Framlingham leaned forward. 'All this kowtowing to civilised values and decency is all very well, but, cases like that, left to me, the bastard would've been given a taste of his own medicine and then sent for the long drop off some nice corded rope.'

The waiter, a sprig of holly pinned to his red waistcoat, had reappeared, smiling, at the table.

Oil ran down between Framlingham's fingers. 'Calves' liver's good, Frank. Sage and butter, nice and simple.'

Elder nodded, looked quickly down the menu and plumped for lamb cutlets with rosemary, saute potatoes and spinach.

'You'll have some wine, Frank? Red or white?'

'Red?'

Framlingham ordered a bottle of Da Luca Primitivo and some mineral water and for ten or so minutes they allowed themselves to gossip about half-remembered colleagues. Framlingham's liver leaked blood, pink across the plate.

'What I have to wonder, Frank, this current business, Maddy Birch, why it matters so much? To you, I mean.'

'I've told you, we worked together.'

'Come on, Frank, it's got to be more than that.'

Elder shook his head. 'I knew her, liked her. That was all.'

Framlingham poured more wine. 'More than fifteen years ago. Around the time Katherine was born, a little after? You were tupping her, Frank, no great disgrace. Times like that, it happens. Feeling a little trapped, I shouldn't wonder. You looked around and there she was. Young, available I dare say.'

'It wasn't like that.'

Framlingham laughed. 'For Christ's sake, Frank, spare us the holier-than-thou. We've all been there. If we're lucky seen it slip between the sheets and out of sight, no one any the wiser.'

Elder bit into a piece of lamb. Well done was what he'd asked for and well done was what he'd got.

'Admit it, Frank. You had her. Once, twice, half a hundred times. That doesn't matter.'

'No.'

Framlingham read the seriousness in his face.

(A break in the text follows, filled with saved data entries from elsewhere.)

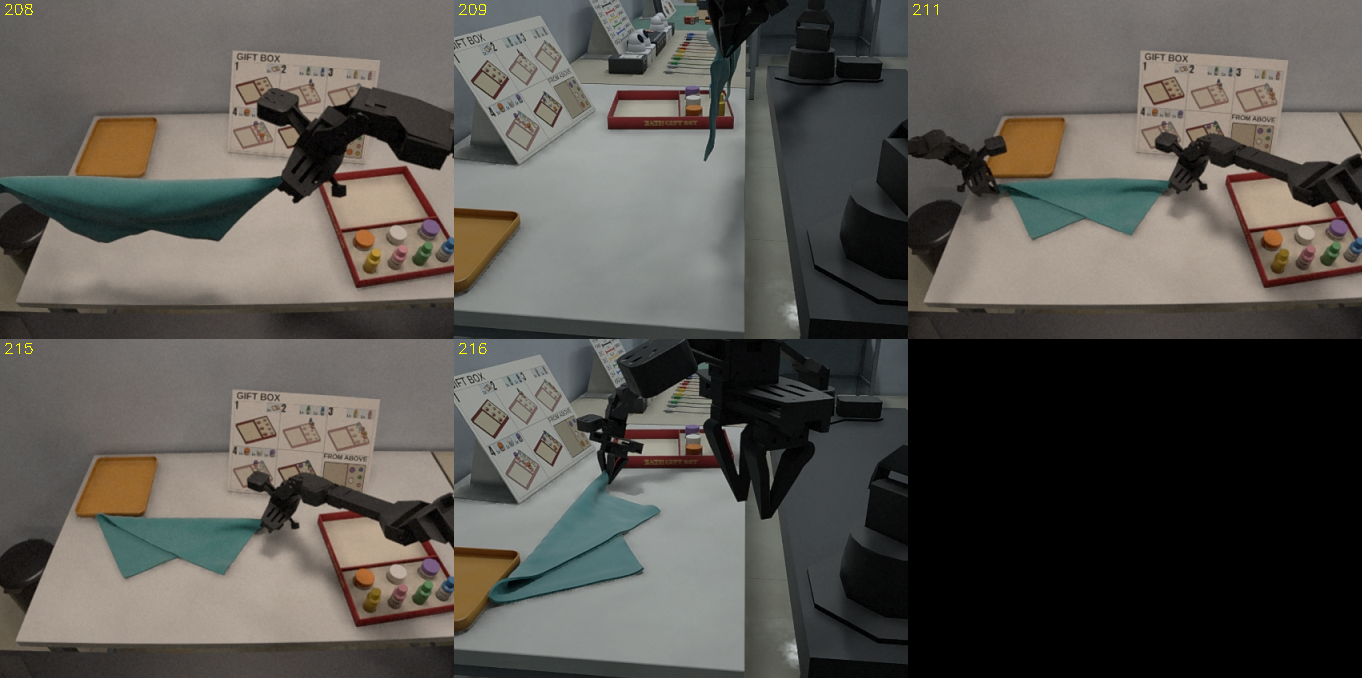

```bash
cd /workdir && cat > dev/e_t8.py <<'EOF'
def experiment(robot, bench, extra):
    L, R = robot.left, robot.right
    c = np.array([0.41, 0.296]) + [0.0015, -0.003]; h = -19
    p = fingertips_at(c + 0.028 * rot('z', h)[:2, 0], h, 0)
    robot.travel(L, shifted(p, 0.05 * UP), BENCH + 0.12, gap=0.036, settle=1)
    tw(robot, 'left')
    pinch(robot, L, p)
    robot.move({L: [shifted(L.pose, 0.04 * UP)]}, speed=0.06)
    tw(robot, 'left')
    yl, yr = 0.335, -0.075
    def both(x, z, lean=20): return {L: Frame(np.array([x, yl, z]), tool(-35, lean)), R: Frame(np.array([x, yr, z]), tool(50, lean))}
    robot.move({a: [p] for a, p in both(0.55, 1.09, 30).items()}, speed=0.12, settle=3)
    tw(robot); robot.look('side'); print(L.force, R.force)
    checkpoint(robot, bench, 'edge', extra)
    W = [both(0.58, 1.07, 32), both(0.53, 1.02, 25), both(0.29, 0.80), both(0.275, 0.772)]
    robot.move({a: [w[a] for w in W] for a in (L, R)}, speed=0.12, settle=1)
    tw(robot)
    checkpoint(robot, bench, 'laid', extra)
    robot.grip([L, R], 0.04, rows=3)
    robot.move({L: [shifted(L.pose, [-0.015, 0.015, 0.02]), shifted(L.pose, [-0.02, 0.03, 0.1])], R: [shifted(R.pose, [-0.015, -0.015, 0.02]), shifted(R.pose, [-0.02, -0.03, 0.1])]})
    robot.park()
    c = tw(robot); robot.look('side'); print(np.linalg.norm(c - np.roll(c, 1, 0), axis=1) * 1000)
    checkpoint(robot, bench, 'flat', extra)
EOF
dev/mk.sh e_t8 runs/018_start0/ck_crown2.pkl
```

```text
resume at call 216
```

'It's worse then. You didn't have her, Frank. Just wanted to. Fancied her and most likely she fancied you. But somehow you let her get stuck inside your head. She was the one you pictured when you were screwing your wife or jerking off in the shower.'

Elder reached for the bottle and refilled his glass. 'She's dead and I want to know why. I want whoever was responsible to be caught. Is that so wrong?'

'No, it's not wrong. Not at all. It's more than that, though, Frank. More than wanting.'

'What do you mean?'

Framlingham smiled. 'Come on, Frank, you've not come all this way for a fair-to-middling lunch and a few questions asked and maybe answered. You might not want to sign back on full-time, but you'd not mind a bite at this. Am I right?'

'I suppose so.'

'Is that a yes?'

'All right. Yes.'

Framlingham steepled his fingers. 'This investigation, Homicide gave it everything. Overtime, technical support staff, everything. Maddy Birch, she was one of ours, after all. Then, when there was no early breakthrough, things were scaled down. You know the way it goes. Normally, by now, some of my lot would be moving in, putting the whole thing under review. Starting from scratch if needs be.'

'And that's not happening?'

Framlingham set down his glass. 'We're having to tread careful, Frank, this one, with Shields in charge.'

'I don't understand.'

'Come on, Frank. A woman officer and black. If we're seen elbowing her aside…'

'That's ridiculous.'

'Politics, Frank, that's what it is. Perception. That's what matters. I doubt she'd play the race card herself, Shields, but there's others who would.' He sighed. 'It's a quagmire, Frank. A bloody mess. On the one hand we're instigating anti-racist policies left, right and centre, practically dragging ethnic minorities off the streets and begging them into uniform, and at the same time, we'll spend half a million pounds to prove some member of the Black Police Association has been fiddling his expenses. It beggars bloody belief.'

Reaching out, he poured the last of the wine.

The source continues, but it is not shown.